Robert P. Baird
It appears that E.O. Wilson has given up on consilience:
So, will science and religion find common ground, or at least agree to divide the fundamentals into mutually exclusive domains? A great many well-meaning scholars believe that such rapprochement is both possible and desirable. A few disagree, and I am one of them. I think Darwin would have held to the same position. The battle line is, as it has ever been, in biology. The inexorable growth of this science continues to widen, not to close, the tectonic gap between science and faithbased religion.

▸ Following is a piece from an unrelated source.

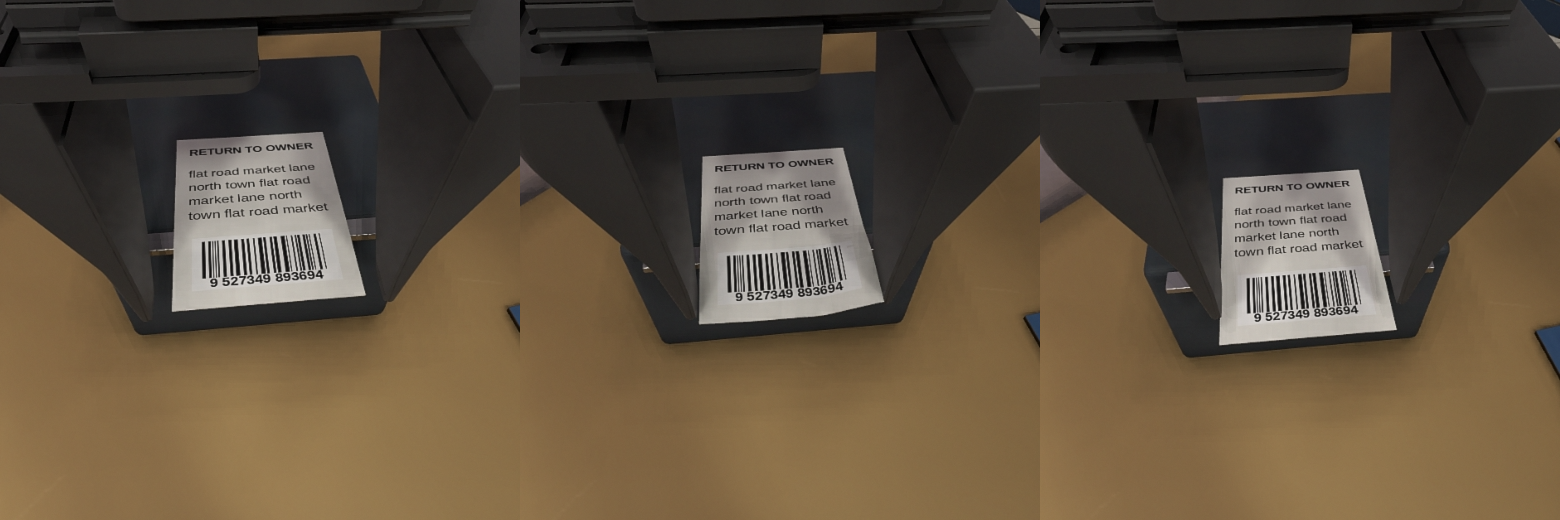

In place of religion, Wilson puts forth something he calls “scientific humanism”:
Both of these world views, God-centred religion and atheistic communism, are opposed by a third and in some ways more radical world view, scientific humanism. Still held by only a tiny minority of the world’s population, it considers humanity to be a biological species that evolved over millions of years in a biological world, acquiring unprecedented intelligence yet still guided by complex inherited emotions and biased channels of learning. Human nature exists, and it was self-assembled. Having arisen by evolution during the far simpler conditions in which humanity lived during more than 99 per cent of its existence, it forms the behavioural part of what, in The Descent of Man, Darwin called “the indelible stamp of [our] lowly origin”.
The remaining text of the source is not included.